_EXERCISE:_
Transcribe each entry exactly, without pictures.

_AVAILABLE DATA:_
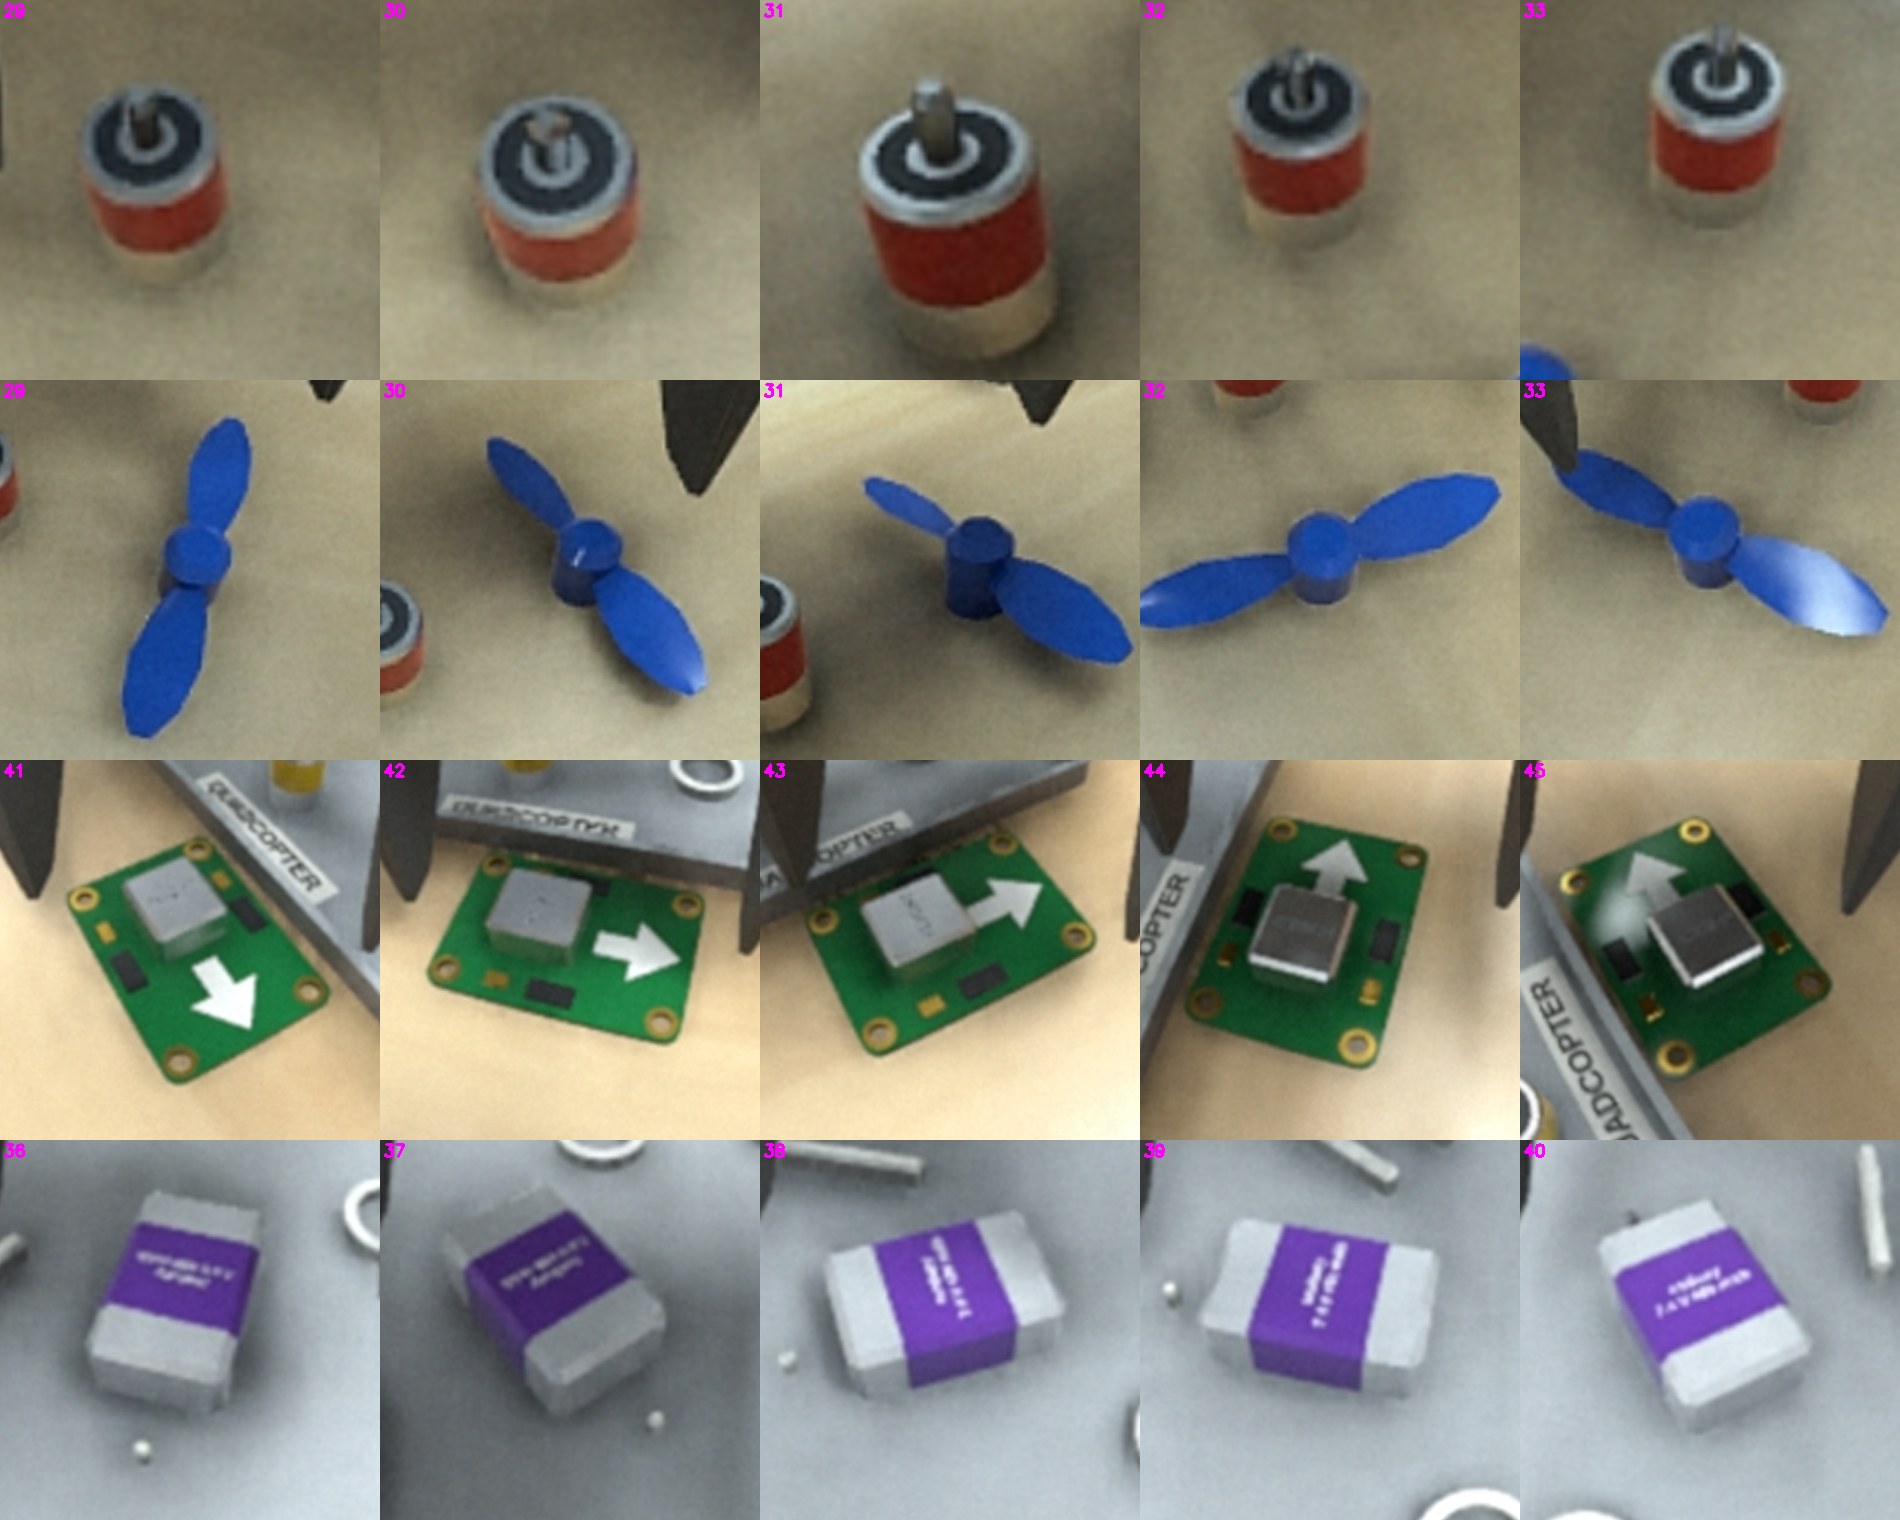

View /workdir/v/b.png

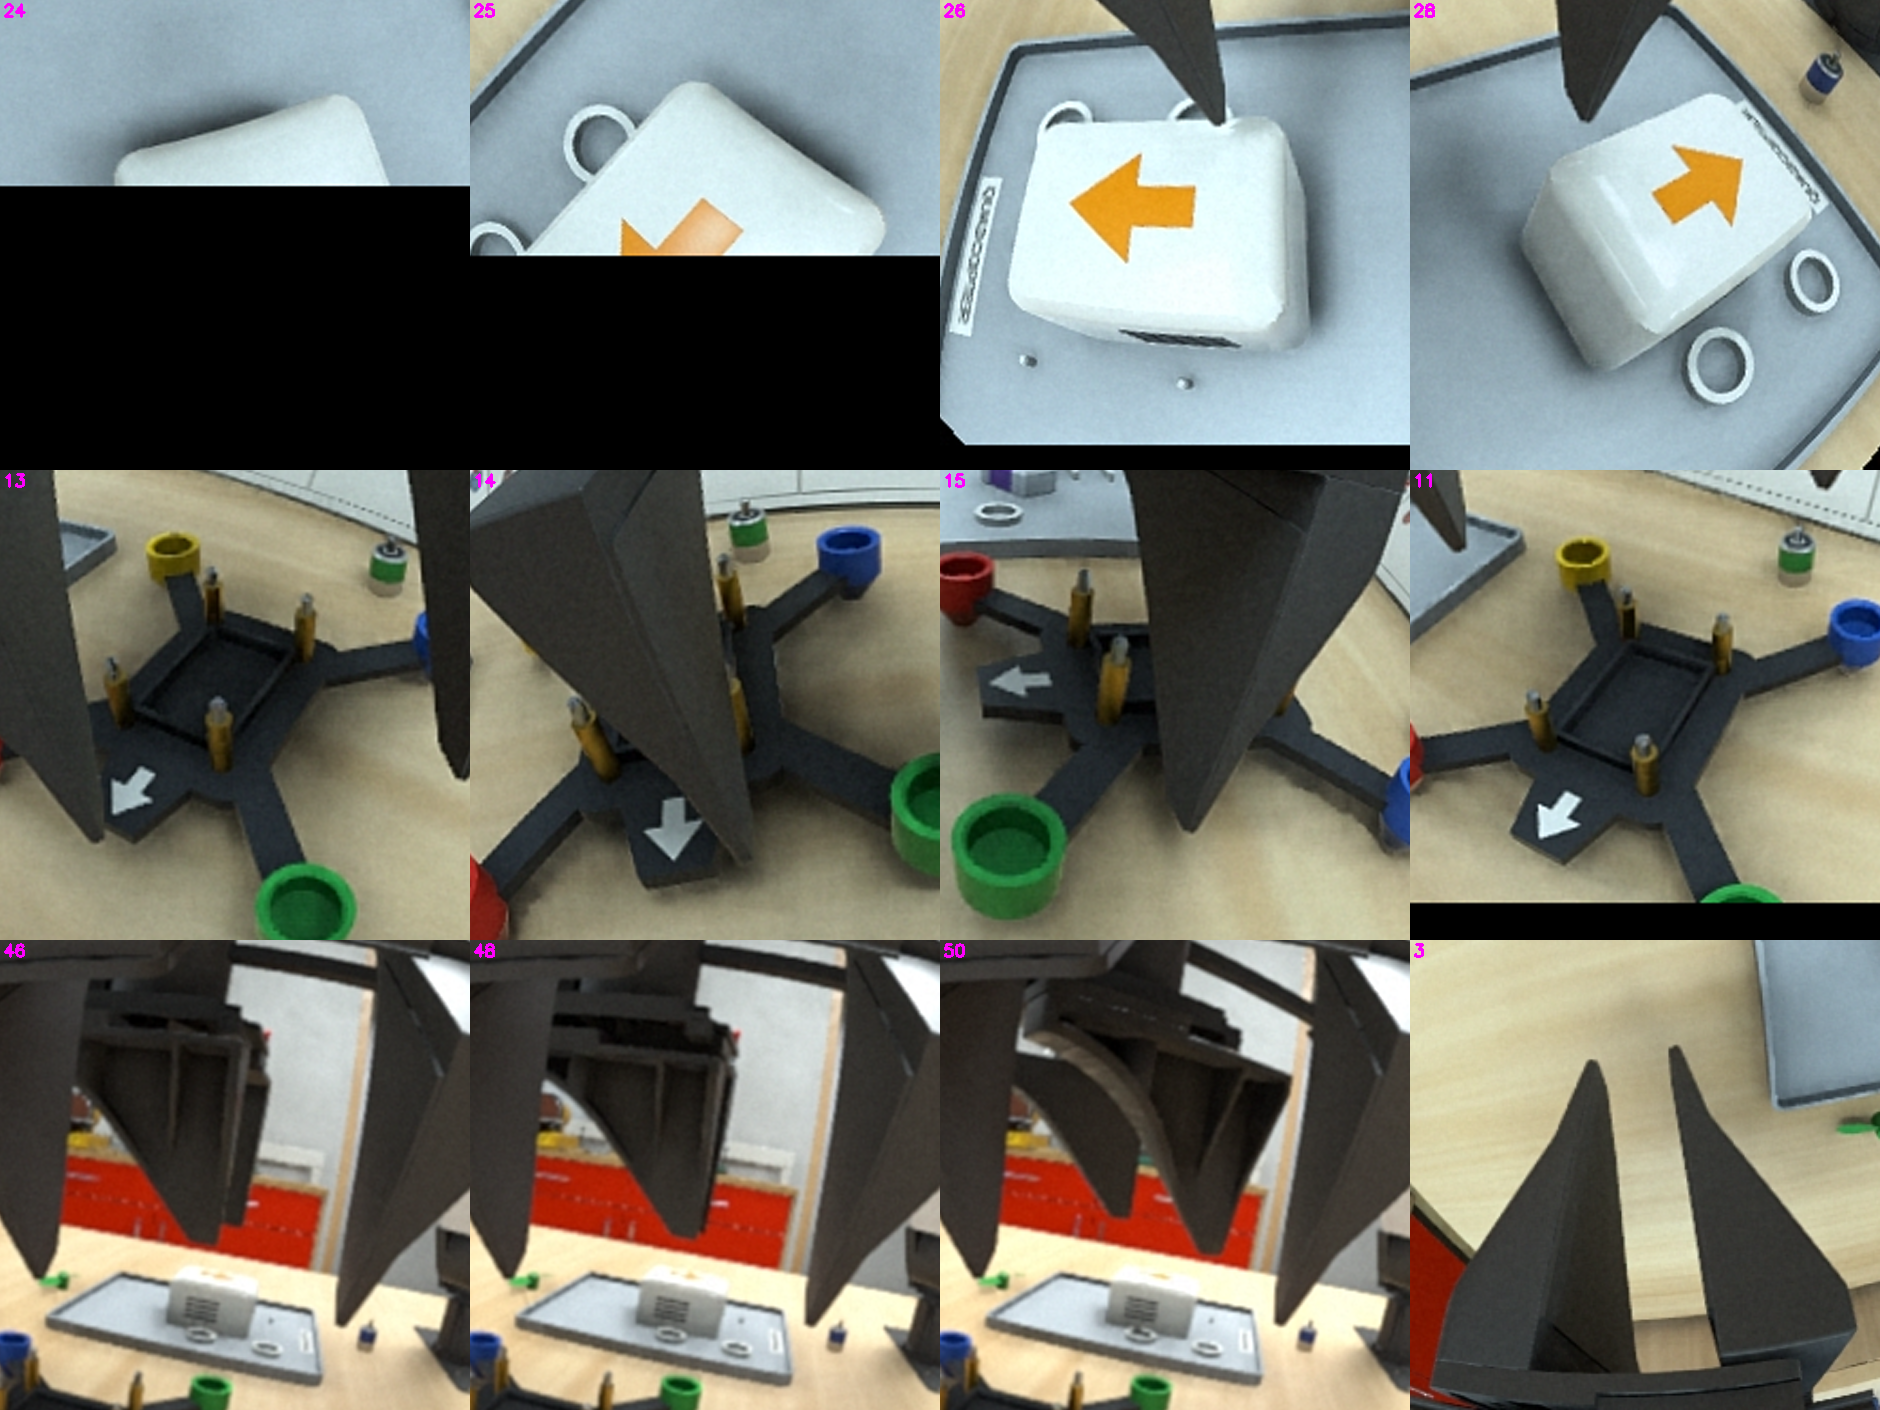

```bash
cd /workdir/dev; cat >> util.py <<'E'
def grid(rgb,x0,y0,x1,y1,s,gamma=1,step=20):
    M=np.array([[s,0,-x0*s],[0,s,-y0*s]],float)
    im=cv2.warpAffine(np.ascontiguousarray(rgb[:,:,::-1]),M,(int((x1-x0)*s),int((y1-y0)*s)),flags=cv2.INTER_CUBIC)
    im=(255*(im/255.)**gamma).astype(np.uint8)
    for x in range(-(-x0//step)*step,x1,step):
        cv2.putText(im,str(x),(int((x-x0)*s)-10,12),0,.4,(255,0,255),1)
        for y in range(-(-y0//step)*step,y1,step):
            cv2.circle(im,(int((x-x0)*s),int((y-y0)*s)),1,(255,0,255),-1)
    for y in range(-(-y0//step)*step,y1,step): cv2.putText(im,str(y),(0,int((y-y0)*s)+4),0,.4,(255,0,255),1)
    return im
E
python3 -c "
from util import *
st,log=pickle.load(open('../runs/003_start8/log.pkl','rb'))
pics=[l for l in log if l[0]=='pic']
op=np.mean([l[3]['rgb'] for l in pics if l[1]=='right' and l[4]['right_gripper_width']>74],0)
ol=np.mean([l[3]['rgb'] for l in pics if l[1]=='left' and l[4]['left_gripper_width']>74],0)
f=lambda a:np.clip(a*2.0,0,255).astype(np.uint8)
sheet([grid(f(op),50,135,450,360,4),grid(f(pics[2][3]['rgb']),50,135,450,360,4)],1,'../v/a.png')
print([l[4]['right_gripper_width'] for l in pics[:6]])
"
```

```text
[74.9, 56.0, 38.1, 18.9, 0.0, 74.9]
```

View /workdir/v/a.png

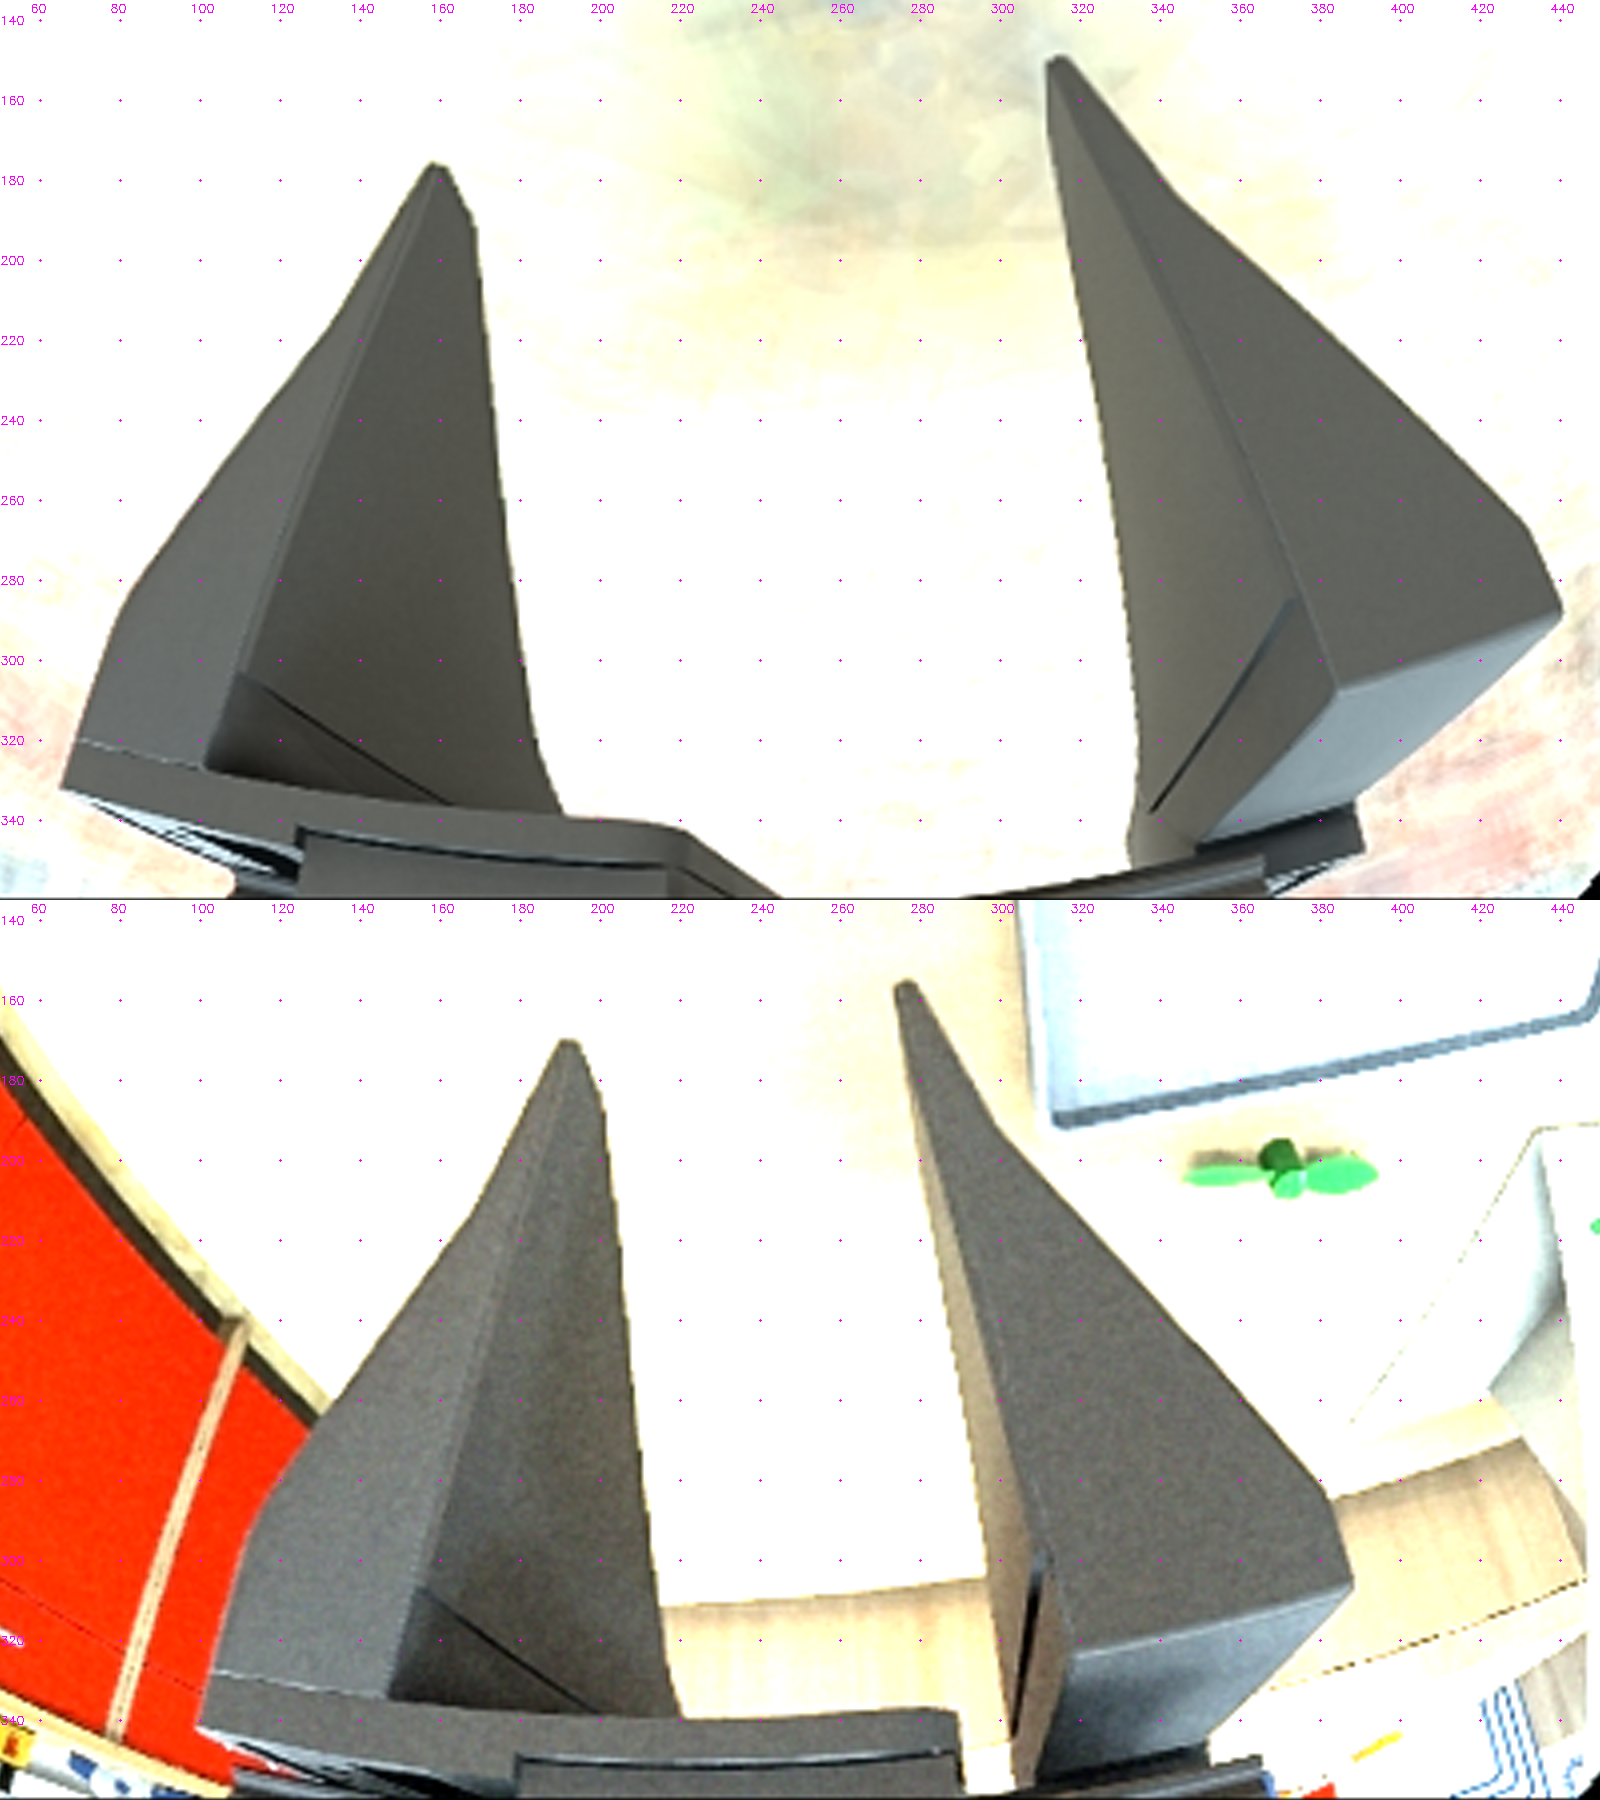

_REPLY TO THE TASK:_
View /workdir/v/b.png


```bash
cd /workdir/dev; cat >> util.py <<'E'
def grid(rgb,x0,y0,x1,y1,s,gamma=1,step=20):
    M=np.array([[s,0,-x0*s],[0,s,-y0*s]],float)
    im=cv2.warpAffine(np.ascontiguousarray(rgb[:,:,::-1]),M,(int((x1-x0)*s),int((y1-y0)*s)),flags=cv2.INTER_CUBIC)
    im=(255*(im/255.)**gamma).astype(np.uint8)
    for x in range(-(-x0//step)*step,x1,step):
        cv2.putText(im,str(x),(int((x-x0)*s)-10,12),0,.4,(255,0,255),1)
        for y in range(-(-y0//step)*step,y1,step):
            cv2.circle(im,(int((x-x0)*s),int((y-y0)*s)),1,(255,0,255),-1)
    for y in range(-(-y0//step)*step,y1,step): cv2.putText(im,str(y),(0,int((y-y0)*s)+4),0,.4,(255,0,255),1)
    return im
E
python3 -c "
from util import *
st,log=pickle.load(open('../runs/003_start8/log.pkl','rb'))
pics=[l for l in log if l[0]=='pic']
op=np.mean([l[3]['rgb'] for l in pics if l[1]=='right' and l[4]['right_gripper_width']>74],0)
ol=np.mean([l[3]['rgb'] for l in pics if l[1]=='left' and l[4]['left_gripper_width']>74],0)
f=lambda a:np.clip(a*2.0,0,255).astype(np.uint8)
sheet([grid(f(op),50,135,450,360,4),grid(f(pics[2][3]['rgb']),50,135,450,360,4)],1,'../v/a.png')
print([l[4]['right_gripper_width'] for l in pics[:6]])
"
```

```text
[74.9, 56.0, 38.1, 18.9, 0.0, 74.9]
```

View /workdir/v/a.png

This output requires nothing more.